When it comes to my investments, my money is all in stocks (or stocks). Bonds are sometimes seen as a safer bet, especially for those who rely on investments for income, but my working pension gives me a stable income, which allows me to take more risk. I invest in a range of diversified funds that track global equity markets, with a focus on Europe and the United States.
I’m relatively frugal (I’m Scottish after all) but would say I live very comfortably. I like to eat out, but Portugal was on lockdown for the first three months of the year, so that was not possible. I have access to a swimming pool at a nearby hotel and I like to visit other parts of the country.

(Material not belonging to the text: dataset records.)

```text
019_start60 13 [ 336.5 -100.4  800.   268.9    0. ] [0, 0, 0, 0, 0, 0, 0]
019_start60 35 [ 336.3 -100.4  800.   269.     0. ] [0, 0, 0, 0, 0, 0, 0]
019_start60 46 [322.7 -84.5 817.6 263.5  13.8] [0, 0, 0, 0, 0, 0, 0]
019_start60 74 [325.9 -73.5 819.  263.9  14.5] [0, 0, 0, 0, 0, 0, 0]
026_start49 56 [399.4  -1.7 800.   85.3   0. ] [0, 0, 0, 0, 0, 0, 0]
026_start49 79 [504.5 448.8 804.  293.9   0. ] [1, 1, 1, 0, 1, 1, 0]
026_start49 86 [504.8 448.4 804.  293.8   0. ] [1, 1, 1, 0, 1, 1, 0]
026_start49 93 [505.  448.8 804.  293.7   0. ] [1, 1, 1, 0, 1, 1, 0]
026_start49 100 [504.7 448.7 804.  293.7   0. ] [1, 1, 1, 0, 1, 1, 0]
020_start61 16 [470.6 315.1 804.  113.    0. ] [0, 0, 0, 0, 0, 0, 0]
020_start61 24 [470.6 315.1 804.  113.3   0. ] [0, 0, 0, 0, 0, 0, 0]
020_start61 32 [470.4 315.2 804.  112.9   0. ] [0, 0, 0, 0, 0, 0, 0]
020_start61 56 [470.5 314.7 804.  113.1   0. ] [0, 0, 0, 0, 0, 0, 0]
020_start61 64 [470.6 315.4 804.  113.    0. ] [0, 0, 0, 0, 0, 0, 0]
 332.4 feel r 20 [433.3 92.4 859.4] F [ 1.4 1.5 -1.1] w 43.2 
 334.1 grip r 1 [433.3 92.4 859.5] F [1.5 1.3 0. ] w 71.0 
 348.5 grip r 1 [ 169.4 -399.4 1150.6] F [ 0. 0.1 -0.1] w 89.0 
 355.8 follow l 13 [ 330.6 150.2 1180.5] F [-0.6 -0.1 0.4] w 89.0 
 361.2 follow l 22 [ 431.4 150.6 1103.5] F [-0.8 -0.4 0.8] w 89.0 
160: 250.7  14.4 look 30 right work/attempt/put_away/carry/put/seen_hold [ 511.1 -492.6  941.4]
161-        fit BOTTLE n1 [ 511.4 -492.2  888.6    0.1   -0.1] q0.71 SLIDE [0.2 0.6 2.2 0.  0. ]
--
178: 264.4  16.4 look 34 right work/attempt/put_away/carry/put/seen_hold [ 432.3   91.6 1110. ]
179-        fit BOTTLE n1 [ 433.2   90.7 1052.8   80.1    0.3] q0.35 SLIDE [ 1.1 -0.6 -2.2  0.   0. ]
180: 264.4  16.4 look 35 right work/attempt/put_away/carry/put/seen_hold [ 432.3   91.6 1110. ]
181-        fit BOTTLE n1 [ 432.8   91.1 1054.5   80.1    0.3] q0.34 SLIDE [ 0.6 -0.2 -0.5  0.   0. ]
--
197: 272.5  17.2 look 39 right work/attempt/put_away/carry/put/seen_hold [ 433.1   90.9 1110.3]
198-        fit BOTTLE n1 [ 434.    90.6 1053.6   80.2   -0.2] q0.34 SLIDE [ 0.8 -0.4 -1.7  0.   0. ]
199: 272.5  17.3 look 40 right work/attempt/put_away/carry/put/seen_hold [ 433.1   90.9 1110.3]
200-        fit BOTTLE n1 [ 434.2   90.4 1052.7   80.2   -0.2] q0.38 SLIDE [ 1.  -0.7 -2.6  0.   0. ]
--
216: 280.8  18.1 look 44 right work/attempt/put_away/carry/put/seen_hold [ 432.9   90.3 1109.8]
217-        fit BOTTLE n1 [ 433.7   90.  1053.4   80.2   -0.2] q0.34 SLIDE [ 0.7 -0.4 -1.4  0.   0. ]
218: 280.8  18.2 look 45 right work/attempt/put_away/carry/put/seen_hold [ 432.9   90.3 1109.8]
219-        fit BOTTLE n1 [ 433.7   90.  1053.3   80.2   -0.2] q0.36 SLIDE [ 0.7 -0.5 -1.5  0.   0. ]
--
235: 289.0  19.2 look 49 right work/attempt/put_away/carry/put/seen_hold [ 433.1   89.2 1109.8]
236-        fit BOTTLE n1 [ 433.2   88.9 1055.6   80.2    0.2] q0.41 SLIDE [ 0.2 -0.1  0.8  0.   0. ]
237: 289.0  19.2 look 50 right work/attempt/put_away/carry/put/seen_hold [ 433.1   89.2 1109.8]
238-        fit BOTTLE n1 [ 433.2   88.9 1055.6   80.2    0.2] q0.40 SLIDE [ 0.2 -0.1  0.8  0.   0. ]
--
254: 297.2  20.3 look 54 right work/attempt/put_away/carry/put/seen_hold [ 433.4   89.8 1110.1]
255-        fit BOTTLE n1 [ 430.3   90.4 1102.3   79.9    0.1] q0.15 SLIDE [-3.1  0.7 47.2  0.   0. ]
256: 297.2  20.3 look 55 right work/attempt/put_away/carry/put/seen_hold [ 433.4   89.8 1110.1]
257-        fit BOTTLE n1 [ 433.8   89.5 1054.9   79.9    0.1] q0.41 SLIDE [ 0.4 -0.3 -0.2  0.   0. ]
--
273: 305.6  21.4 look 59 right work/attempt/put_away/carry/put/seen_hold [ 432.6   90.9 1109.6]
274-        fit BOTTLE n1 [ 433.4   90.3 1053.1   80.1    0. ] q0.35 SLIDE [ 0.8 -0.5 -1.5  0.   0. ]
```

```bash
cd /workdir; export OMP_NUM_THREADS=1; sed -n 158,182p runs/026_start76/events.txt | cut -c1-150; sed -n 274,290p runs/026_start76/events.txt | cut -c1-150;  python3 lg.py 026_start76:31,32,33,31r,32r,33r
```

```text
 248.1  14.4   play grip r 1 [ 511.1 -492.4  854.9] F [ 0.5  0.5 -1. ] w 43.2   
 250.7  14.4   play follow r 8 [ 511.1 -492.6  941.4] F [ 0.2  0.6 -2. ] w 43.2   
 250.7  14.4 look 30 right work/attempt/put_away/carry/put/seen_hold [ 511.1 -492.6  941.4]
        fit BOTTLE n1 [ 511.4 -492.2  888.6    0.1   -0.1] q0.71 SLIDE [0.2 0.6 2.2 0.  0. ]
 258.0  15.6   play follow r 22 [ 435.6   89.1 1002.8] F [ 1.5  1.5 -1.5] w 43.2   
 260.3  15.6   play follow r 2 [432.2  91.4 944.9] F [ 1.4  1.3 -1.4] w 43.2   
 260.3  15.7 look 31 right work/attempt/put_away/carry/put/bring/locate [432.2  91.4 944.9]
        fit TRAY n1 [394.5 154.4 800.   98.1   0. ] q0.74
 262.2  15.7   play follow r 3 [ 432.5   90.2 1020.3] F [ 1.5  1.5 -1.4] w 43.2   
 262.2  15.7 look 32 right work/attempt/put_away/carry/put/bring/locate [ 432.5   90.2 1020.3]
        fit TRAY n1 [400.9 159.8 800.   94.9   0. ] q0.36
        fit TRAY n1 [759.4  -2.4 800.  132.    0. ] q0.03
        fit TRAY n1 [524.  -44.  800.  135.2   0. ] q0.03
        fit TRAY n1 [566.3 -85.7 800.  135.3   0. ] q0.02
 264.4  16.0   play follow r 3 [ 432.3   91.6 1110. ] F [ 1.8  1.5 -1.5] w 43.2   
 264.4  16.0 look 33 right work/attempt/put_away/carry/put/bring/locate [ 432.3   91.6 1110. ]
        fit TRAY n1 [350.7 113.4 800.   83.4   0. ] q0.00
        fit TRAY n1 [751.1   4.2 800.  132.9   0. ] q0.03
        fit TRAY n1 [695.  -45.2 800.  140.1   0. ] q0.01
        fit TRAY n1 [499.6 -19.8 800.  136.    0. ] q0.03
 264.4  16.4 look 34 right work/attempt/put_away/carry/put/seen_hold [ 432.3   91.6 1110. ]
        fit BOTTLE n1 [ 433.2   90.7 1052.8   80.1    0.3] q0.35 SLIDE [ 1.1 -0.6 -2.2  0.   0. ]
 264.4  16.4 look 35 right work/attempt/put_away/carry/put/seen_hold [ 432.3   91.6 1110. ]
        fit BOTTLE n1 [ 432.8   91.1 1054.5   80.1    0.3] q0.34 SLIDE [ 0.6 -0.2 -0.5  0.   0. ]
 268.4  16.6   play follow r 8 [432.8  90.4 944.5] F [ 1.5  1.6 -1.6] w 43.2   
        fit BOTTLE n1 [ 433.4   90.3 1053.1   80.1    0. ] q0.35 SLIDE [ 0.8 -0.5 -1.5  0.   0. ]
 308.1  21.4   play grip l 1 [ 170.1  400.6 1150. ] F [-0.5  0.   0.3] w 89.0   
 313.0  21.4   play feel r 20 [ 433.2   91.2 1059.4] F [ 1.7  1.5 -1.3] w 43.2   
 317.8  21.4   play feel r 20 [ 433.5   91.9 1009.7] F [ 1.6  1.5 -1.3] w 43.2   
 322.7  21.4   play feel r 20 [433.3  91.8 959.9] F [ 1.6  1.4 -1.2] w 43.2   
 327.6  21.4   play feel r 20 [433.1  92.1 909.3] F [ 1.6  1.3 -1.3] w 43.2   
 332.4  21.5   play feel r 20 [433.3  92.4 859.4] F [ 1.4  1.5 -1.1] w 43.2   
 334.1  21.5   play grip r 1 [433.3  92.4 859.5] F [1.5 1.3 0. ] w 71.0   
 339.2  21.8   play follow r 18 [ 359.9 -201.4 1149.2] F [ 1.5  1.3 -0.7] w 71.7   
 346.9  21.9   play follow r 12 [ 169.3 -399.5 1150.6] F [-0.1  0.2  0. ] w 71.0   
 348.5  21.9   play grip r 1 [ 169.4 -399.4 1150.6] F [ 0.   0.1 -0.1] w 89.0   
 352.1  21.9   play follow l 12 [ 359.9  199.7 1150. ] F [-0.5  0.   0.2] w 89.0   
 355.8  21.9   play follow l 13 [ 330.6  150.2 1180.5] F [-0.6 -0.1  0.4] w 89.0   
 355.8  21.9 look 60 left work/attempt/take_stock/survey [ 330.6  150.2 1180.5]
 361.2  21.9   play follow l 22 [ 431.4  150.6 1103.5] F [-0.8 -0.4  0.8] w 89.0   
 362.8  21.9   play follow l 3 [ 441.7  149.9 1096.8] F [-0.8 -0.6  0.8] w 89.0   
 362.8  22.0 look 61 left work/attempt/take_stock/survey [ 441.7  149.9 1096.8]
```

I moved to Portugal before Brexit and wasn’t too concerned about it all. I found a paperback called Living in Portugal by the consultancy firm Blevin Franks particularly useful. I moved before Brexit was ratified so I could easily apply for Portuguese residency. But I have friends who did not apply and now find themselves stranded in the UK due to Covid and unable to return to Portugal because they are not a Portuguese resident.
What will I do after my tax exemption status in Portugal expires after 10 years? I am not sure. I can stay here or consider returning to UK or elsewhere. If I stayed in Portugal the income tax rate would be around 33% which would be higher than in the UK. So unless there are some big changes, long term commitment to a substantial home is unlikely.
Fortunately I still have a lot of time to think about it, and so far I’m very happy with my current situation.